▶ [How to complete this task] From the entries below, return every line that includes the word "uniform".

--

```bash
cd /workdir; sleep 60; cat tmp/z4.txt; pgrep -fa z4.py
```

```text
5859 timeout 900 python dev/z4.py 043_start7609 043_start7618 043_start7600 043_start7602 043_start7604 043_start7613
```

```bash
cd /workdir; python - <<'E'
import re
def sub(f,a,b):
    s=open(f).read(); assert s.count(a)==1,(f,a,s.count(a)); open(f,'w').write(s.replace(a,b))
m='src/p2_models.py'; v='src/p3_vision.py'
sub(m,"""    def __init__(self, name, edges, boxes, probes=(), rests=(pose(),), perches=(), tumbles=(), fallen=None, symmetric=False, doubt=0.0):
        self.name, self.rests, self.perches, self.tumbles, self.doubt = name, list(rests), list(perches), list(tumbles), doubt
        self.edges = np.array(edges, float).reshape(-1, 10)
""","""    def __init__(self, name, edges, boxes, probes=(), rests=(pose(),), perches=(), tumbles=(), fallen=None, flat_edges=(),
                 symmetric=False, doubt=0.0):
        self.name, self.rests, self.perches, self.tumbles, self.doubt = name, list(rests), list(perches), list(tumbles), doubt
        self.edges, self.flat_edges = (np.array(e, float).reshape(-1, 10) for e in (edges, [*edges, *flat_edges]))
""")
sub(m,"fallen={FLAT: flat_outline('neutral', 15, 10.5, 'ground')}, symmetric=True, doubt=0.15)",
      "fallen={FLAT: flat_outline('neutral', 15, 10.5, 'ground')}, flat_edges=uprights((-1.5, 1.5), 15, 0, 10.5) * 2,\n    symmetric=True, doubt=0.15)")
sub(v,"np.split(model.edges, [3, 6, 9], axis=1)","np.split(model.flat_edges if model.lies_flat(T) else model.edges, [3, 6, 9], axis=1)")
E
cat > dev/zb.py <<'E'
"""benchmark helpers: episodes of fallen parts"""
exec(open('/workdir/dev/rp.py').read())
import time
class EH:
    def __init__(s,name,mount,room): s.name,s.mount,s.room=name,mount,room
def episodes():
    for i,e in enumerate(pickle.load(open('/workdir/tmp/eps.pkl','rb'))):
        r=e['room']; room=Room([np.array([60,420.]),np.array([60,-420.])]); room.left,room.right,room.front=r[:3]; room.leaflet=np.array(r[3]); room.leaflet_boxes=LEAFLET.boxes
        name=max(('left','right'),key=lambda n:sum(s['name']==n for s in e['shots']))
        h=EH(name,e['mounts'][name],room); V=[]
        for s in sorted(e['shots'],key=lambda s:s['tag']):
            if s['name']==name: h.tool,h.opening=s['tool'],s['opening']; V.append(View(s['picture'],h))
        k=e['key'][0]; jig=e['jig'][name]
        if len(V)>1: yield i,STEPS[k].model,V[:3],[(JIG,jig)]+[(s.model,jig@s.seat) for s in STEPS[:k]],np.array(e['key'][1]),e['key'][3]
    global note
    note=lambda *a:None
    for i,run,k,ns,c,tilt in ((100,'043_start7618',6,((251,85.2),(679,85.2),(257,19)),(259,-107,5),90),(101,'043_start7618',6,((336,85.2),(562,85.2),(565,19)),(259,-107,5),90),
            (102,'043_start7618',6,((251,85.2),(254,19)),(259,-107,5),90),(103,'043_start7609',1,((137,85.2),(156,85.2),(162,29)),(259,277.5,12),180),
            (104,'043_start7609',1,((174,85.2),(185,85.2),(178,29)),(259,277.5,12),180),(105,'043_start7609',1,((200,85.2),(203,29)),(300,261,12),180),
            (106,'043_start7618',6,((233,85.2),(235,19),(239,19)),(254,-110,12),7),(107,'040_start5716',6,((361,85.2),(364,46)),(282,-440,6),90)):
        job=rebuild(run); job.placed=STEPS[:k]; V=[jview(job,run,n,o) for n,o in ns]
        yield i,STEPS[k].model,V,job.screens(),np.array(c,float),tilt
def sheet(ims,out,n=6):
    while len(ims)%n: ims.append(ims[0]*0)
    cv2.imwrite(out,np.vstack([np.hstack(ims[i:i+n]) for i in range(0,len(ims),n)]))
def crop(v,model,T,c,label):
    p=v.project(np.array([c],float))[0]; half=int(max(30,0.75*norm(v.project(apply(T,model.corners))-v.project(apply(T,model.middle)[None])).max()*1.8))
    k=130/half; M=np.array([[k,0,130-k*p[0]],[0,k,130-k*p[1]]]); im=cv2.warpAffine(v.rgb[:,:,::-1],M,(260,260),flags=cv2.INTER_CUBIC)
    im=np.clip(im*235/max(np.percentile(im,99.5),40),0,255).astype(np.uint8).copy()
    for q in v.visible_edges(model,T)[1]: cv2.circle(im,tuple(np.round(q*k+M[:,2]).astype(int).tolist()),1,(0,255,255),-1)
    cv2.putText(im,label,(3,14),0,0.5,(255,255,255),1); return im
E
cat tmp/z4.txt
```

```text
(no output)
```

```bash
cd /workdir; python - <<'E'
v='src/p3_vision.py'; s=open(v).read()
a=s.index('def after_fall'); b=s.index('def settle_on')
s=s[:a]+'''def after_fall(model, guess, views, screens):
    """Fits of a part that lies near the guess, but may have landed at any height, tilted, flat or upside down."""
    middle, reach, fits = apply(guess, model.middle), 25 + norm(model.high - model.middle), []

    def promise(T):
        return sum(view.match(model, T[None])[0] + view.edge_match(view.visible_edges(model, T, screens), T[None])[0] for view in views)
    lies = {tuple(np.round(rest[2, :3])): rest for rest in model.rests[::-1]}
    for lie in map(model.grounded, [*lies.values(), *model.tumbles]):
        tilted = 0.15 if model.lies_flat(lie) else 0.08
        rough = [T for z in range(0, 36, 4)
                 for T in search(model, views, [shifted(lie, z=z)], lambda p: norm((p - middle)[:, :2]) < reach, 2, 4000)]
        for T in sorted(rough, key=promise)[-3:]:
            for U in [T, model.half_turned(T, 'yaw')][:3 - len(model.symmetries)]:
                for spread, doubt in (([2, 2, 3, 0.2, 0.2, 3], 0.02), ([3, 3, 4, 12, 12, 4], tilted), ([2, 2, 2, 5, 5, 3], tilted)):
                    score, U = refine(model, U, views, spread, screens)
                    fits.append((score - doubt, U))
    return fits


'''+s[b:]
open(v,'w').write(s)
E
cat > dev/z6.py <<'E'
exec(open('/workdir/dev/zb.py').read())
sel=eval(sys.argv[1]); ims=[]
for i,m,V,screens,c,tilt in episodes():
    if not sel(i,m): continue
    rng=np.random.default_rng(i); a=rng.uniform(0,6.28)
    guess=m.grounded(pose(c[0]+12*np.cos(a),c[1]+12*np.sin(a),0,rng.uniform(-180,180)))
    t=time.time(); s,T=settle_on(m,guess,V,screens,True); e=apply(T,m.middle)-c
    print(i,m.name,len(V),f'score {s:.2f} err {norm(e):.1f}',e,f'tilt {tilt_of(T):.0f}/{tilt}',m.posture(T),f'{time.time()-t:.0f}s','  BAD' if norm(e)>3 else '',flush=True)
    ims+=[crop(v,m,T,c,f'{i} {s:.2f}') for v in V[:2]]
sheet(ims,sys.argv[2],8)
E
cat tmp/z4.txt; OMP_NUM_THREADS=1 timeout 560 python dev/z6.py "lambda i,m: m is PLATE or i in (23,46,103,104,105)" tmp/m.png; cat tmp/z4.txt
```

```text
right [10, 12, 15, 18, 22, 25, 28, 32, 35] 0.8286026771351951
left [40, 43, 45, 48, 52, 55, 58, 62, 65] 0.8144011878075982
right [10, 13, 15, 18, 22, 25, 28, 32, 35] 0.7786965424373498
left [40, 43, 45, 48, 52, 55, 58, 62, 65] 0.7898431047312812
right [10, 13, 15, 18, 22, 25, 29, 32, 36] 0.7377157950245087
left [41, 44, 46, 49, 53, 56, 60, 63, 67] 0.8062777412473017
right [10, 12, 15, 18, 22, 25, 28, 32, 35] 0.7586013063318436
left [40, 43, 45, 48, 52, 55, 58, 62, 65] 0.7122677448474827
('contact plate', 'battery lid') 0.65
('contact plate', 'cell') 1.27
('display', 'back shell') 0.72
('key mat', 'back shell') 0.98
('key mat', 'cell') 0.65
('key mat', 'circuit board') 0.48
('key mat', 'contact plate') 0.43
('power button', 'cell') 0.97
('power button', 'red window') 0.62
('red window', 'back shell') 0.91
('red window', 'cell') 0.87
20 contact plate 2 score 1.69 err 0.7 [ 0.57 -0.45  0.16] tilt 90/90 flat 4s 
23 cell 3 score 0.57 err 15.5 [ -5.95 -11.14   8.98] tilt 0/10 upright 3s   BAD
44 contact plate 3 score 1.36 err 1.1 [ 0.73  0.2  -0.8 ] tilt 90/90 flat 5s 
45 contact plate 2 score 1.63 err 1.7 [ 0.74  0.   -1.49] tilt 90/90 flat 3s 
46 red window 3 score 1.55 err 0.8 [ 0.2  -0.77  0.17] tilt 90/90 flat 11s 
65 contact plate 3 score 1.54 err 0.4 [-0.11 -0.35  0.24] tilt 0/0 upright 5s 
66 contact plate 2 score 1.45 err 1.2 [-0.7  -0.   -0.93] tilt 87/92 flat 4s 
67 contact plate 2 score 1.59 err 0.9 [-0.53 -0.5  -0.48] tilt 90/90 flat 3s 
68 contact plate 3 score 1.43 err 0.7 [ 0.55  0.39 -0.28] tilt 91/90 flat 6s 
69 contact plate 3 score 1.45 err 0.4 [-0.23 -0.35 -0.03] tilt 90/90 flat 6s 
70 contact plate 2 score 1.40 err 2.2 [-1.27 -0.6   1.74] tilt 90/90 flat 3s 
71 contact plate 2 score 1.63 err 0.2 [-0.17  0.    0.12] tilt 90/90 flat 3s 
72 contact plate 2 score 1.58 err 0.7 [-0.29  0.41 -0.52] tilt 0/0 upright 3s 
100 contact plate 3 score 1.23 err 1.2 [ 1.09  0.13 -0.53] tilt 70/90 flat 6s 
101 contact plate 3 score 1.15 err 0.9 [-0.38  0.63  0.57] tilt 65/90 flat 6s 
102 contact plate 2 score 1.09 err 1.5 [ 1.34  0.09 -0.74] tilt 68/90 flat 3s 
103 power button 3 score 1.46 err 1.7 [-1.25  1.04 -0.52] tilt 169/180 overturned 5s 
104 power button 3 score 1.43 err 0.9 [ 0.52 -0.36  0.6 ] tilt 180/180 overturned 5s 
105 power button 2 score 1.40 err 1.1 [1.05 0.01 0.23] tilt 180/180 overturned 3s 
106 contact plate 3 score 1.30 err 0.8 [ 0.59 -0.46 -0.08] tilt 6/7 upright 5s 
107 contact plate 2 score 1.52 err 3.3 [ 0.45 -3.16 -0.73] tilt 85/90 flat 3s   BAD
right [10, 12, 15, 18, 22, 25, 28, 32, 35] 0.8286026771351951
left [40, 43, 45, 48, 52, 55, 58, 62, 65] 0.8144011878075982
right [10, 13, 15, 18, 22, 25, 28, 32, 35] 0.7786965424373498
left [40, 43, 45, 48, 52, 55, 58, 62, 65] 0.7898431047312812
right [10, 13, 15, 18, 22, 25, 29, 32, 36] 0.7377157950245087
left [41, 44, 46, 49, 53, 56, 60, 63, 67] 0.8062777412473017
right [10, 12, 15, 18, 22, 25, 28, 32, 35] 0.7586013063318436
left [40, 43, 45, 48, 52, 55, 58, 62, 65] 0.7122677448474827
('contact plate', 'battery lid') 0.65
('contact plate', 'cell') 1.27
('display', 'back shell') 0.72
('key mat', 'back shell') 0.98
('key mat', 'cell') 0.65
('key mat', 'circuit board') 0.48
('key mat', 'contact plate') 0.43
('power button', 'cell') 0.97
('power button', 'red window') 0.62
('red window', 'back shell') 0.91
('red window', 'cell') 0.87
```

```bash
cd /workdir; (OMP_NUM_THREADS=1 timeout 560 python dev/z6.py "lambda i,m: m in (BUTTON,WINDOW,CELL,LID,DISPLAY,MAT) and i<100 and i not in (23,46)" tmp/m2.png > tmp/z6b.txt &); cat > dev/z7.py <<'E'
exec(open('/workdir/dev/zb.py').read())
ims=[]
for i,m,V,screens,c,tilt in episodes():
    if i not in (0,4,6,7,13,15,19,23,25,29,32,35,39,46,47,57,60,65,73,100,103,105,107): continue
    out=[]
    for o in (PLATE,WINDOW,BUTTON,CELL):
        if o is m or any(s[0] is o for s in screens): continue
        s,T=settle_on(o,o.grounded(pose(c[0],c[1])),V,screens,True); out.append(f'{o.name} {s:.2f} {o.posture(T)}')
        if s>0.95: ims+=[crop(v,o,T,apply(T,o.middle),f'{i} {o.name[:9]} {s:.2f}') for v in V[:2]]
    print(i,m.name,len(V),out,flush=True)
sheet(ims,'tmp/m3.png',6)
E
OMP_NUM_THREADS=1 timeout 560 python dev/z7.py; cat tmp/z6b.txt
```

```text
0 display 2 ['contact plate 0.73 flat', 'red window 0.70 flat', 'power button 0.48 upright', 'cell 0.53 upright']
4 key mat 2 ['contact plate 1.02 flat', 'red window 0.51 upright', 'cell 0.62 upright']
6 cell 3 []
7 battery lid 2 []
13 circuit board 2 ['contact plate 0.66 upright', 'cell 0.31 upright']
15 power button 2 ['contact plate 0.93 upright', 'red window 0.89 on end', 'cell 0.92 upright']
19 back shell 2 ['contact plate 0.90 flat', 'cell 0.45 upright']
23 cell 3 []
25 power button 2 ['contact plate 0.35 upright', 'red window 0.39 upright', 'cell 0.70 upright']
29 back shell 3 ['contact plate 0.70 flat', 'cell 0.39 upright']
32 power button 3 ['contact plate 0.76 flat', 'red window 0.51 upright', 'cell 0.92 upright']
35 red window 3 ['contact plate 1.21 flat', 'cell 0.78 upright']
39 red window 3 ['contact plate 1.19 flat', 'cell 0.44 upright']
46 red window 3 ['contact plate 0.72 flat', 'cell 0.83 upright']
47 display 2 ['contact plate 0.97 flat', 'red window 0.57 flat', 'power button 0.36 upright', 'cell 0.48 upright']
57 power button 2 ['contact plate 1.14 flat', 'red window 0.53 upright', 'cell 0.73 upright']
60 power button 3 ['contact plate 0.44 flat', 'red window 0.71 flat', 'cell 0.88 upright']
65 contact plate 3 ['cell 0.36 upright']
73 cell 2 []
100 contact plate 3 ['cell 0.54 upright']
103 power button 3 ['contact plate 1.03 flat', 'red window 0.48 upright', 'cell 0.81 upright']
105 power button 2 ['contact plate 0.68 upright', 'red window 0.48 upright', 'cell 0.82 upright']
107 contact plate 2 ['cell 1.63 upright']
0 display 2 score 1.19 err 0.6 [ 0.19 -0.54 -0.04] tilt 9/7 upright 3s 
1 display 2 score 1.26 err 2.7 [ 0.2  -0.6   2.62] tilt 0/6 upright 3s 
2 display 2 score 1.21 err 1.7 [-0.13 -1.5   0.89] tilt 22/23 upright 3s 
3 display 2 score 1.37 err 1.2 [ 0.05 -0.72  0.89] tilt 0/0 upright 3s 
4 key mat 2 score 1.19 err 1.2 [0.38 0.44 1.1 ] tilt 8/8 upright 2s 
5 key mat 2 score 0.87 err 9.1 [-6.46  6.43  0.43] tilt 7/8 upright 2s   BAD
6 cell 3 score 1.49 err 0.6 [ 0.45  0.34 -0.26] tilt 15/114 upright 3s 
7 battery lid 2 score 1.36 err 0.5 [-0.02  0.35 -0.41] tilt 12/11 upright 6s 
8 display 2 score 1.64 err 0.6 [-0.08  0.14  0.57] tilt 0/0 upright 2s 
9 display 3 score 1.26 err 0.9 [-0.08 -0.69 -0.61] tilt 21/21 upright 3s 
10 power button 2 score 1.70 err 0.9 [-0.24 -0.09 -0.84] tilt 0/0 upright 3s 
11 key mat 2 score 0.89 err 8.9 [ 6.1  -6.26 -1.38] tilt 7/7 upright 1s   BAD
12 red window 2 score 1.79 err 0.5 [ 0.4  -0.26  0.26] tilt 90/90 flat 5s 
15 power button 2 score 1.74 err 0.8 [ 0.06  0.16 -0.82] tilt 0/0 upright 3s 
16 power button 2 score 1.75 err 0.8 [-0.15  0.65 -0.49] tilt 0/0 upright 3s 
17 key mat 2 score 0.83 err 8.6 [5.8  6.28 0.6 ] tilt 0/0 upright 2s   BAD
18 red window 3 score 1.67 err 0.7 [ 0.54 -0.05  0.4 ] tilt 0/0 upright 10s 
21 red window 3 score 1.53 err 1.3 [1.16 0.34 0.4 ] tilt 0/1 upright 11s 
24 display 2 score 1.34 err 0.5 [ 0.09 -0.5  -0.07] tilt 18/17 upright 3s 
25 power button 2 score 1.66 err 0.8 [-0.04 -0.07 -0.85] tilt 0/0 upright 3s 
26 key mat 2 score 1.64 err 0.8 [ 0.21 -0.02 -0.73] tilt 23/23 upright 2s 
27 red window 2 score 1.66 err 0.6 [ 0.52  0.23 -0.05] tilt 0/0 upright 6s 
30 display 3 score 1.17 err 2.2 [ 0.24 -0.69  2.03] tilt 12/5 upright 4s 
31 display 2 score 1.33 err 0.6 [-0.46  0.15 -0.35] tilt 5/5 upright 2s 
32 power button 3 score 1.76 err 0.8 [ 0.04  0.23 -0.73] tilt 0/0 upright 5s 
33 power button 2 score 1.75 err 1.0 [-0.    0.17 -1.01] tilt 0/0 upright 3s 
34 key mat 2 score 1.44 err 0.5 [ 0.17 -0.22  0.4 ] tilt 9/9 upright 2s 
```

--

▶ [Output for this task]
    rng=np.random.default_rng(i); a=rng.uniform(0,6.28)
    guess=m.grounded(pose(c[0]+12*np.cos(a),c[1]+12*np.sin(a),0,rng.uniform(-180,180)))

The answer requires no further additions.